UK public procurement legislation is based on EU public procurement directives: Directive 2014/23 on the award of concession contracts; Directive 2014/24 on public procurement, and Directive 2014/25 on procurement by entities operating in the water, energy, transport and postal services sector (aka ‘utilities’).

The following regulations implement the EU directives in England and Wales: Public Contracts Regulations 2015 (PCR); Utilities Contracts Regulations 2016 (UCR); and Concessions Contracts Regulations 2016 (CCR). Together, this legislation implements and reflects the wording of the EU Directives relating to procurement law in England and Wales.

The PCR, includes additional domestic rules relating to certain “below threshold” contracts, which are not included within the EU Directives.

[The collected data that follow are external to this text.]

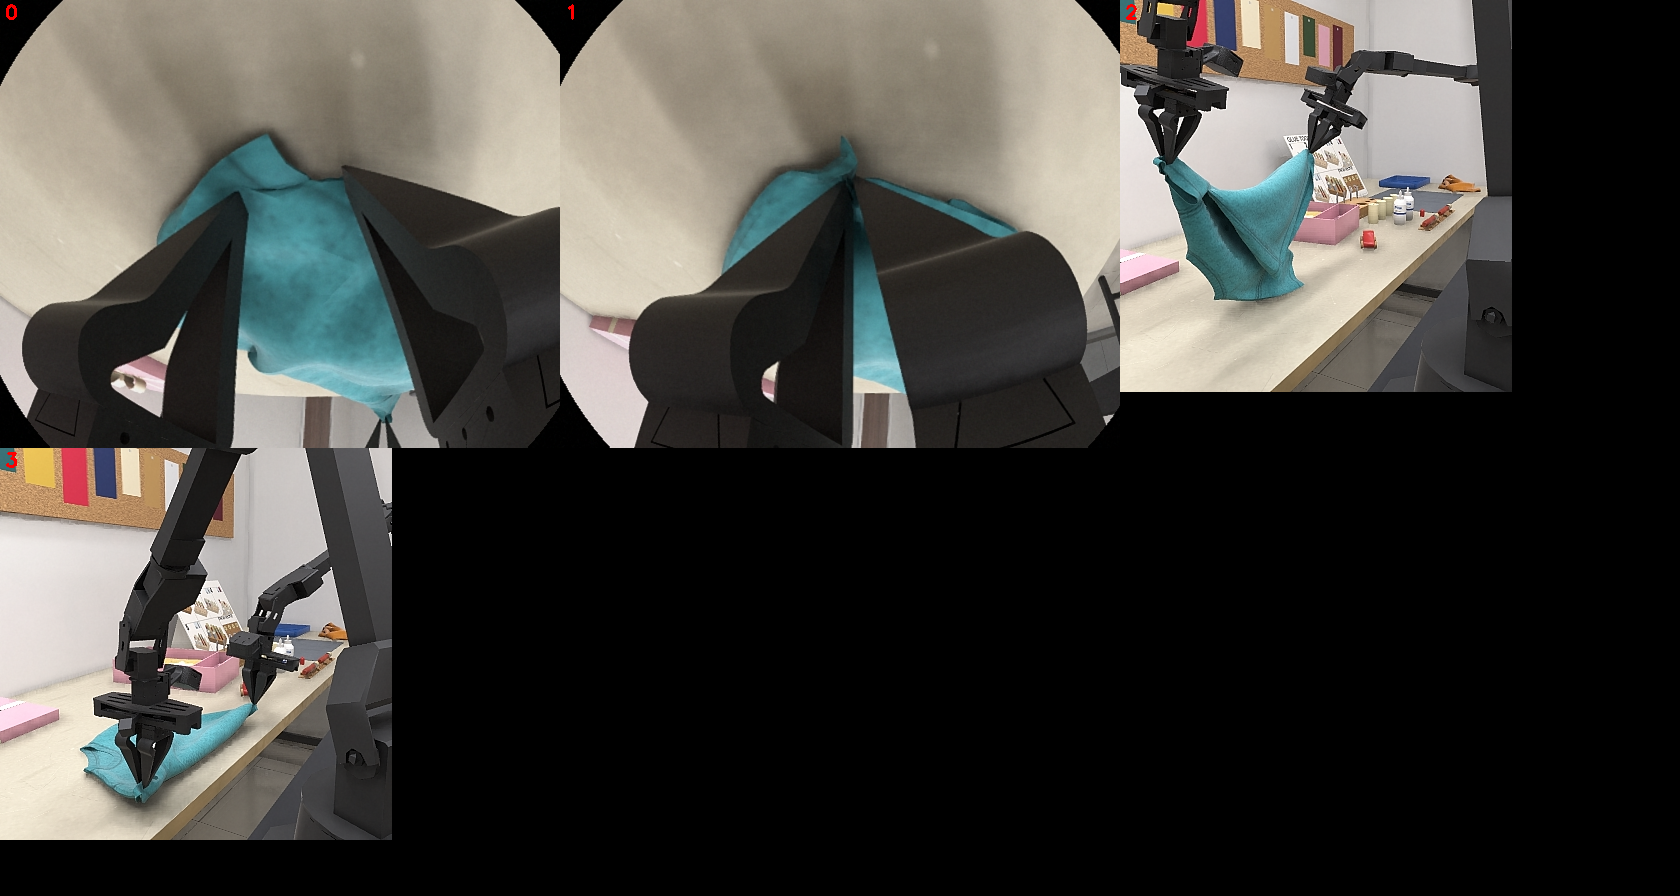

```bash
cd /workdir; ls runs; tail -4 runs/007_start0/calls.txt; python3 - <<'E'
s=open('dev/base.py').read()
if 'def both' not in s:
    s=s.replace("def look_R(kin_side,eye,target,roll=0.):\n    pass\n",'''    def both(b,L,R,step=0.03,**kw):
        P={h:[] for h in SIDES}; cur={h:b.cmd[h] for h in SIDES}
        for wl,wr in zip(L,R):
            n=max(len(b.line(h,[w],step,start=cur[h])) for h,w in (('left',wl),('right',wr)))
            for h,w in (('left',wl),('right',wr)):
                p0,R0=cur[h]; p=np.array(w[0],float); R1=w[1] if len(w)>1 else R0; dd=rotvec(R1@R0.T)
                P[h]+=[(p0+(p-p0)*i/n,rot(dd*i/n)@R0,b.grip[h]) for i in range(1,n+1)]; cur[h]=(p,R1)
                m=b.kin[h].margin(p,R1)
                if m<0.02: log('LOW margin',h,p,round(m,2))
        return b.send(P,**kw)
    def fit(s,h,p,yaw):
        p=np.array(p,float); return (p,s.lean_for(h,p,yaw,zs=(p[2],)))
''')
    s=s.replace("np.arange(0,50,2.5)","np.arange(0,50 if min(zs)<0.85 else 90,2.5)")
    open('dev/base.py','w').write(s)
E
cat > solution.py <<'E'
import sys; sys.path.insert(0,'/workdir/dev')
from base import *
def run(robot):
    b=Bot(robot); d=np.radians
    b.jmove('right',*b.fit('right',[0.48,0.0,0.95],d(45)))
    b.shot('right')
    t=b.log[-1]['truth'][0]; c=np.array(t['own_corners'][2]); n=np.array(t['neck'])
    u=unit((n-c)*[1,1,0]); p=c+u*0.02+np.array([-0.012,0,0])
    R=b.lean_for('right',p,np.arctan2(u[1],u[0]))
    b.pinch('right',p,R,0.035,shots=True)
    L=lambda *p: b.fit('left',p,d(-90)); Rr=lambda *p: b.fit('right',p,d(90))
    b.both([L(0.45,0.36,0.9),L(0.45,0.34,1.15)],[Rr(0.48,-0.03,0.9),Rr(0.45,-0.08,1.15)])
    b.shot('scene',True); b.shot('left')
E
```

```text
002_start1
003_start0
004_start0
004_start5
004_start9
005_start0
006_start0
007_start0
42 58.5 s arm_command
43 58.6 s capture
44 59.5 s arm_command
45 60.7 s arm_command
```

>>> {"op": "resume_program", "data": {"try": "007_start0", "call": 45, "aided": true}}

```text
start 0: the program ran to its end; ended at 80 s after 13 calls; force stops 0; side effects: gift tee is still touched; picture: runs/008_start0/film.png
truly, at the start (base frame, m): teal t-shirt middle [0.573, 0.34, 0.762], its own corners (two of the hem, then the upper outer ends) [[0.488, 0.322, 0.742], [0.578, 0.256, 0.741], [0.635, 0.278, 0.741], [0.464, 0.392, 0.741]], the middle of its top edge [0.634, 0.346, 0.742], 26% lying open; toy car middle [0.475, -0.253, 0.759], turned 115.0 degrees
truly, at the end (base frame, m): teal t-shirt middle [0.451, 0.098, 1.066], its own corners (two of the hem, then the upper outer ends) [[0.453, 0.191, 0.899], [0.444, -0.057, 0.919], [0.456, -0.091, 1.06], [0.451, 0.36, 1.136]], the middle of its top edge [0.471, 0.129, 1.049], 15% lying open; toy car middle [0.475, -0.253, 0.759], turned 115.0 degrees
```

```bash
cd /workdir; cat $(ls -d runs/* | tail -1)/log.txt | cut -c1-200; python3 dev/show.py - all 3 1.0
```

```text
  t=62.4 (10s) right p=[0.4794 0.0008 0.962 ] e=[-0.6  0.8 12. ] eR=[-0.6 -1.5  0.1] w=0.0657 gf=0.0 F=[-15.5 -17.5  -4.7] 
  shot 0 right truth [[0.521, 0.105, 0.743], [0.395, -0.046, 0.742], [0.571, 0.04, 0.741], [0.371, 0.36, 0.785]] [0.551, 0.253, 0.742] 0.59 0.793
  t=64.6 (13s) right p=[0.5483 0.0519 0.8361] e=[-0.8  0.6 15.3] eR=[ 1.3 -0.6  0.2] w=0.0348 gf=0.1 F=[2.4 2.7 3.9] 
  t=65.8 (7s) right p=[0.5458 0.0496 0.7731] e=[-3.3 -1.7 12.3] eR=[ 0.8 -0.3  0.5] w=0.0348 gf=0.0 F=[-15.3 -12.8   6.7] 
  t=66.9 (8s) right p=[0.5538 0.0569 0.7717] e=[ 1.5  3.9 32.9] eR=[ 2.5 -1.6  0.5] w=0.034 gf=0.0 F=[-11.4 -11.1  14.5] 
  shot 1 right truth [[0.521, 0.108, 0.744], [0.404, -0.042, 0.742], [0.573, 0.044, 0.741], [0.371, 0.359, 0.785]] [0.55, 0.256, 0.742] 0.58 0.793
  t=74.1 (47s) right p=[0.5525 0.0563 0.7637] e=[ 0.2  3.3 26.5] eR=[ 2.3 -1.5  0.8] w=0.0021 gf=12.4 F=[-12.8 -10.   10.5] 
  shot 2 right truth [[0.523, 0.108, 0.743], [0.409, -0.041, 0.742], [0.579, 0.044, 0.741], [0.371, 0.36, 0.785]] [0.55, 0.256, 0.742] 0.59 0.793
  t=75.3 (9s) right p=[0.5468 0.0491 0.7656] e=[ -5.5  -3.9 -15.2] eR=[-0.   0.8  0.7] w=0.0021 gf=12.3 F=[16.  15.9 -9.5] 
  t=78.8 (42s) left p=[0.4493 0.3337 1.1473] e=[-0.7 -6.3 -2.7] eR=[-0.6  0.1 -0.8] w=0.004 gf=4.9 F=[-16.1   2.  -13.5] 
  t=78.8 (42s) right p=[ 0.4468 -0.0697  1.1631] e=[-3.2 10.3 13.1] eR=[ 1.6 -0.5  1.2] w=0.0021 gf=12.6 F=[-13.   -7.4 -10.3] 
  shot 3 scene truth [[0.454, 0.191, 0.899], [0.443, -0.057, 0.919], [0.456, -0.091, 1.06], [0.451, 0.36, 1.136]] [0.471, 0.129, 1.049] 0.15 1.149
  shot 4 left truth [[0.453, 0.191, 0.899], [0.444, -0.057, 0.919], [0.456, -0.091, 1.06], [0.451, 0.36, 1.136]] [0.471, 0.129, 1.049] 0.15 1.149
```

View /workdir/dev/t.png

Who must abide by the rules?

Those entities considered to be “contracting authorities” must abide by the PCR.

The definition of contracting authorities is wide enough to capture local authorities and government departments, the NHS, social housing providers and is also likely to include bodies who spend public money and “bodies governed by public law”.

Utilities must also abide by UCR if they seek to procure supplies, services or works for the purpose of carrying out a utility activity and the value of such procurement exceeds the relevant threshold.

A definition of “utility” is provided within (UCR). Save for some limited exceptions, entities who operate on the basis of special or exclusive rights to supply gas, heat, electricity or water, provide transport services, postal services, operate ports or airports, or extraction of oil and gas, are likely to be considered a utility within the meaning of UCR.

Which contracts will be affected?

Public procurement law relates to the letting of a “public contract”.

A “public contract” is defined as a contract for “pecuniary interest concluded in writing between one or more economic operators and one or more contracting authorities and having as their object the execution of works, the supply of products or the provision of services”. Such contracts must also be in writing and be made in exchange for consideration (i.e. money or money’s worth).

The obligations imposed by public procurement law only apply to public contracts of a certain value (net of VAT, including possible extensions and renewals) which meets or exceeds a relevant threshold, except for some limited parts of the PCR, which also apply to below threshold contracts.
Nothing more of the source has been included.